Airlines See Covid Setbacks Driving Them to $48 Billion Loss
(Bloomberg) -- The airline industry’s chief lobby group widened its estimate for losses this year by about a quarter, saying new Covid-19 flare-ups and mutations have pushed back the timeline for a restart of global air travel.
Carriers will lose about $48 billion in 2021, the International Air Transport Association said Wednesday in an online presentation. It had earlier forecast a $38 billion deficit.
“This crisis is longer and deeper than anyone could have expected,” said Willie Walsh, the former chief of British Airways owner IAG SA, who’s now IATA’s director general. “Losses will be reduced from 2020, but the pain of the crisis increases.”
The downward pivot comes as airlines contend with new travel bans and restrictions arising from outbreaks in large aviation markets such as India and Brazil. Governments of countries that have ramped up vaccinations most quickly have become cautious about restarting travel to prevent the import of new variants that could prove resistant to jabs.
This week, the U.S. State Department said it would declare about 80% of the world’s nations no-go zones. In Europe, the U.K. has held off on confirming a plan to restart travel in mid-May, saying it will decide closer to the date.
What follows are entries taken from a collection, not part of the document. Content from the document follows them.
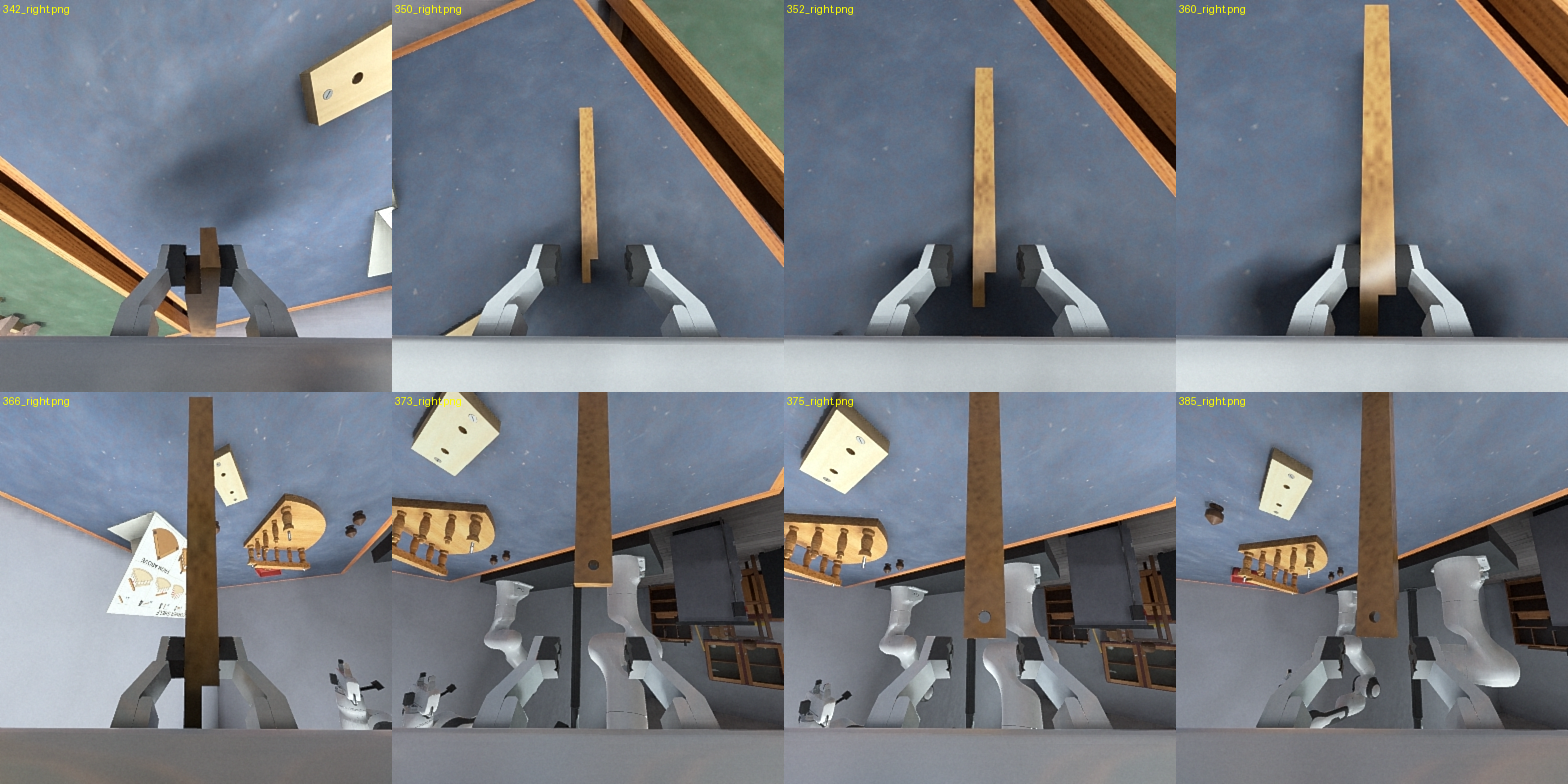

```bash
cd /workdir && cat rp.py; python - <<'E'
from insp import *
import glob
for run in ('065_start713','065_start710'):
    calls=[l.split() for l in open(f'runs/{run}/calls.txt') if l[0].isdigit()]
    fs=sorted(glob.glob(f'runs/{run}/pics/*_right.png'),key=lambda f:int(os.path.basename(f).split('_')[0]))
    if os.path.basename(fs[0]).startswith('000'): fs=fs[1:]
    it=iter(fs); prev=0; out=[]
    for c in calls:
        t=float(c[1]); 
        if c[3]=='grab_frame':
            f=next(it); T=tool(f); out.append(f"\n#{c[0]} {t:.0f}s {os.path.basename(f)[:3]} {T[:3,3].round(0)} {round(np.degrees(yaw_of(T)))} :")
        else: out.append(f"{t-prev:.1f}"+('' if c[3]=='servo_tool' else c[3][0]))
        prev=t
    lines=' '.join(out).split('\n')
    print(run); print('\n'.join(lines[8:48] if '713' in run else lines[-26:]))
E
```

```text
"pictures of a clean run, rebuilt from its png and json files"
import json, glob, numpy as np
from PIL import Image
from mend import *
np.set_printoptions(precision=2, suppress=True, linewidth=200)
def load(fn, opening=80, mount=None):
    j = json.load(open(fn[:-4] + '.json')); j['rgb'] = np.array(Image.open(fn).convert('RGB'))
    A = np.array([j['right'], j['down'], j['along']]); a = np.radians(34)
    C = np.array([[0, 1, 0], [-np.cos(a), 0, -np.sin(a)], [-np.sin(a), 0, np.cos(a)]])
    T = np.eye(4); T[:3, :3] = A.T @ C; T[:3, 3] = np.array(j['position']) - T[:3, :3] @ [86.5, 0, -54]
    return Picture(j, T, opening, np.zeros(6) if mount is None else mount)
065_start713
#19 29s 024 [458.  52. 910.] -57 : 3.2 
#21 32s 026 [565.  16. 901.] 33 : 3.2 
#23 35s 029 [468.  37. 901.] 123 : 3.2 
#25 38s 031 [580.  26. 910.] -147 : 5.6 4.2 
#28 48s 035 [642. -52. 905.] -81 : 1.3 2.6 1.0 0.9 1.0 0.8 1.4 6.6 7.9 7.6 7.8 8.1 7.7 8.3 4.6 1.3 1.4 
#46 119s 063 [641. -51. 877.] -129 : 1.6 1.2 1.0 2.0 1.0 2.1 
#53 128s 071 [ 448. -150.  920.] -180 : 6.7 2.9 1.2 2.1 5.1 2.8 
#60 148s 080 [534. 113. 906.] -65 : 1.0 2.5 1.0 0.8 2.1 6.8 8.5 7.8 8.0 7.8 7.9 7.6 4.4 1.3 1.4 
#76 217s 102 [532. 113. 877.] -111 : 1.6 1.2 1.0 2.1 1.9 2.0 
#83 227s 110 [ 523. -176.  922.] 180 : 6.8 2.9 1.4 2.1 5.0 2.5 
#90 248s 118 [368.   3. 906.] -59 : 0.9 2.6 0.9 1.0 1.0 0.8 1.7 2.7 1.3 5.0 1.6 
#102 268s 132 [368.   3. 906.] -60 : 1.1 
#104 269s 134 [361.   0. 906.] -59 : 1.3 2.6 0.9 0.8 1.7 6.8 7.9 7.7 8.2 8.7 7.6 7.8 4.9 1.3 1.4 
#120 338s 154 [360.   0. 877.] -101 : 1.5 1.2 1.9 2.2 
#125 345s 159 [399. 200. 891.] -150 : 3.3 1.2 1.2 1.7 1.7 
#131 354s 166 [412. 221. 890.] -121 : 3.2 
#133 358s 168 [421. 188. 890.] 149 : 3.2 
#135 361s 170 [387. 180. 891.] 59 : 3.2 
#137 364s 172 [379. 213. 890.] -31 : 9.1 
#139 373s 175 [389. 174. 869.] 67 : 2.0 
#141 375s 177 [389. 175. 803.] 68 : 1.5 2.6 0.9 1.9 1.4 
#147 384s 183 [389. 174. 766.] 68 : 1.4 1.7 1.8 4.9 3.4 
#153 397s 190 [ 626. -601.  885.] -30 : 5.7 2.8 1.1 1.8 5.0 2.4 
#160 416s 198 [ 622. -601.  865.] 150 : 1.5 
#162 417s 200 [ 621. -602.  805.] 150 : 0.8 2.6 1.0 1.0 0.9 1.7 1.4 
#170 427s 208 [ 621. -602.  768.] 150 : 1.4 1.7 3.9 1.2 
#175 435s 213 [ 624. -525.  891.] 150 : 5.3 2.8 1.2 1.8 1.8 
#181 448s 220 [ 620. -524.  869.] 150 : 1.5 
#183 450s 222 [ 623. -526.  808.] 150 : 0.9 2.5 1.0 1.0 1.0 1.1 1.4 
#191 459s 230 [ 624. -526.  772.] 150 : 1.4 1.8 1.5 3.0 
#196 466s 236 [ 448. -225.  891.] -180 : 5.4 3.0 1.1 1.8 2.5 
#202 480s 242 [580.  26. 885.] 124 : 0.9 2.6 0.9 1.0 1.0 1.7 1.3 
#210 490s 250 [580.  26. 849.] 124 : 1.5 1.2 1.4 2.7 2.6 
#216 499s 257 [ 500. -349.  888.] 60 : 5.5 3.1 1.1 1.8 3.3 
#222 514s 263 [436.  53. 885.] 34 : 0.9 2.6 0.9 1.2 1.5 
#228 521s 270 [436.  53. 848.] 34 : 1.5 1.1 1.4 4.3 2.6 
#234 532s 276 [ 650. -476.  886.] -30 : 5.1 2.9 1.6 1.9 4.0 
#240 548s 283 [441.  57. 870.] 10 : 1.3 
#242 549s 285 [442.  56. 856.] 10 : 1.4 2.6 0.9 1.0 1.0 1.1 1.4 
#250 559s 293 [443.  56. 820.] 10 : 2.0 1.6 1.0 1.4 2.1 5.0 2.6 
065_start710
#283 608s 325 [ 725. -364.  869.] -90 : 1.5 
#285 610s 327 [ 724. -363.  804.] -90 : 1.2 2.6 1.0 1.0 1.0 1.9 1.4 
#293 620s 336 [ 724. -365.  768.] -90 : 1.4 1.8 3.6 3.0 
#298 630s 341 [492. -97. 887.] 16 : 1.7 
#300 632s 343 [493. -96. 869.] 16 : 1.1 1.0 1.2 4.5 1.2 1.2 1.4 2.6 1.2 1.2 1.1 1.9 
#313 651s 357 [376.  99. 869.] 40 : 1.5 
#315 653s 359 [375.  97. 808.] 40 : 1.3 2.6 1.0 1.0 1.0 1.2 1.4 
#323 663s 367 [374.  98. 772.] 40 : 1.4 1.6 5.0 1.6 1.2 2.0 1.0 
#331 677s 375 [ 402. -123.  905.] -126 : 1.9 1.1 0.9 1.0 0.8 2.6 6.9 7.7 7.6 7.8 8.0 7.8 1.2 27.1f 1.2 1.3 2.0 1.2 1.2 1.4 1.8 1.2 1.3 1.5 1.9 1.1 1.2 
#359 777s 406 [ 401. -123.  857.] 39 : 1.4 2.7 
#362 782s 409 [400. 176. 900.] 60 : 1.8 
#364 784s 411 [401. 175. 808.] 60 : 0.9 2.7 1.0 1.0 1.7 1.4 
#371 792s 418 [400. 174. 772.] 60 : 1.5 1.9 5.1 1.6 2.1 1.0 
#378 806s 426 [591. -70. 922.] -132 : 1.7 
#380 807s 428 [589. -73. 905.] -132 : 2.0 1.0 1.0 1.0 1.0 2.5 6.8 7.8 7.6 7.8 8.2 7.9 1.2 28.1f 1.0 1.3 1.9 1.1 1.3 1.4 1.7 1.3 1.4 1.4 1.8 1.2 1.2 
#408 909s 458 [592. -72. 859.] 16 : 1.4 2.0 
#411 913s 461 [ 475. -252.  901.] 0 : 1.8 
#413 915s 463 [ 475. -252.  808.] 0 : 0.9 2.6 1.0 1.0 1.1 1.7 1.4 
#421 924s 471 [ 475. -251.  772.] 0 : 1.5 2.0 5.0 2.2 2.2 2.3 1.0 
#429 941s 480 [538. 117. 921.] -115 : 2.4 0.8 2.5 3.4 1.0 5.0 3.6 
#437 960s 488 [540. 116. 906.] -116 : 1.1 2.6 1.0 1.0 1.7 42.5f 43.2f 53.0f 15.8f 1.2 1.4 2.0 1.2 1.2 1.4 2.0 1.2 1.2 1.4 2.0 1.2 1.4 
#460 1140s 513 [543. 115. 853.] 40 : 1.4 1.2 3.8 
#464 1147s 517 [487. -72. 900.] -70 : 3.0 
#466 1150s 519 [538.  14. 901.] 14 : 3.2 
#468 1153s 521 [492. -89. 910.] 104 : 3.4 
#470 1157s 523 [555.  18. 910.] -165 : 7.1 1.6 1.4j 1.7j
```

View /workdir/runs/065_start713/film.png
While some countries are starting to open up to vaccinated tourists, progress toward so-called vaccine passports has proven slow and complex.
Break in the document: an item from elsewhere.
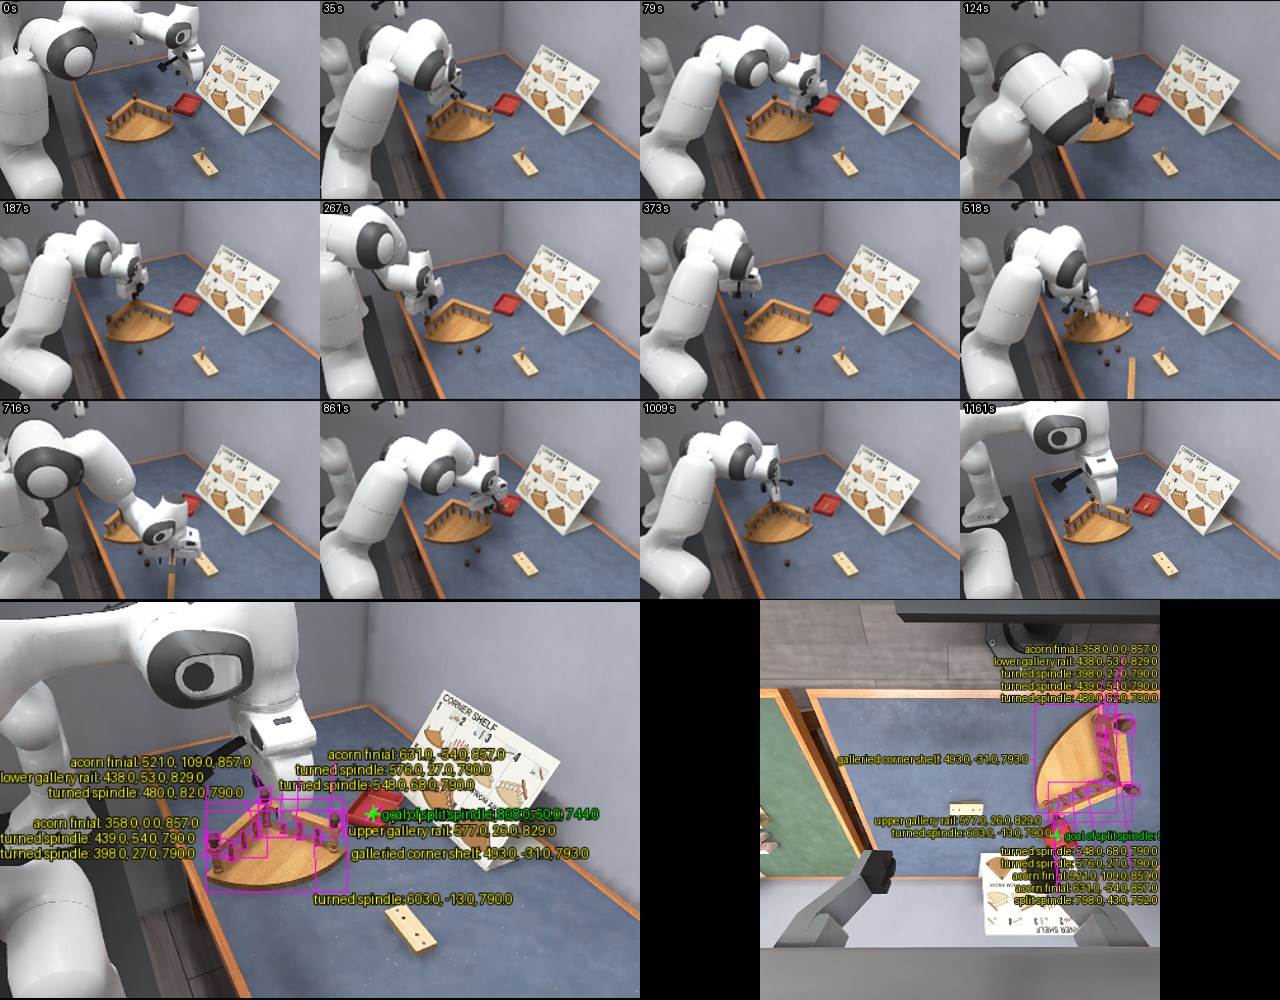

After the industry lost about $126 billion in the teeth of the crisis during 2020, there were high hopes for a rebound in air travel during the first half of this year. IATA now says the crucial summer season is at risk.
Demand will reach 43% of 2019 levels during 2021 -- a more optimistic outlook than issued in February, but less bullish than in December, when vaccines were first being rolled out. At that time IATA saw traffic this year recovering to about half of pre-pandemic levels.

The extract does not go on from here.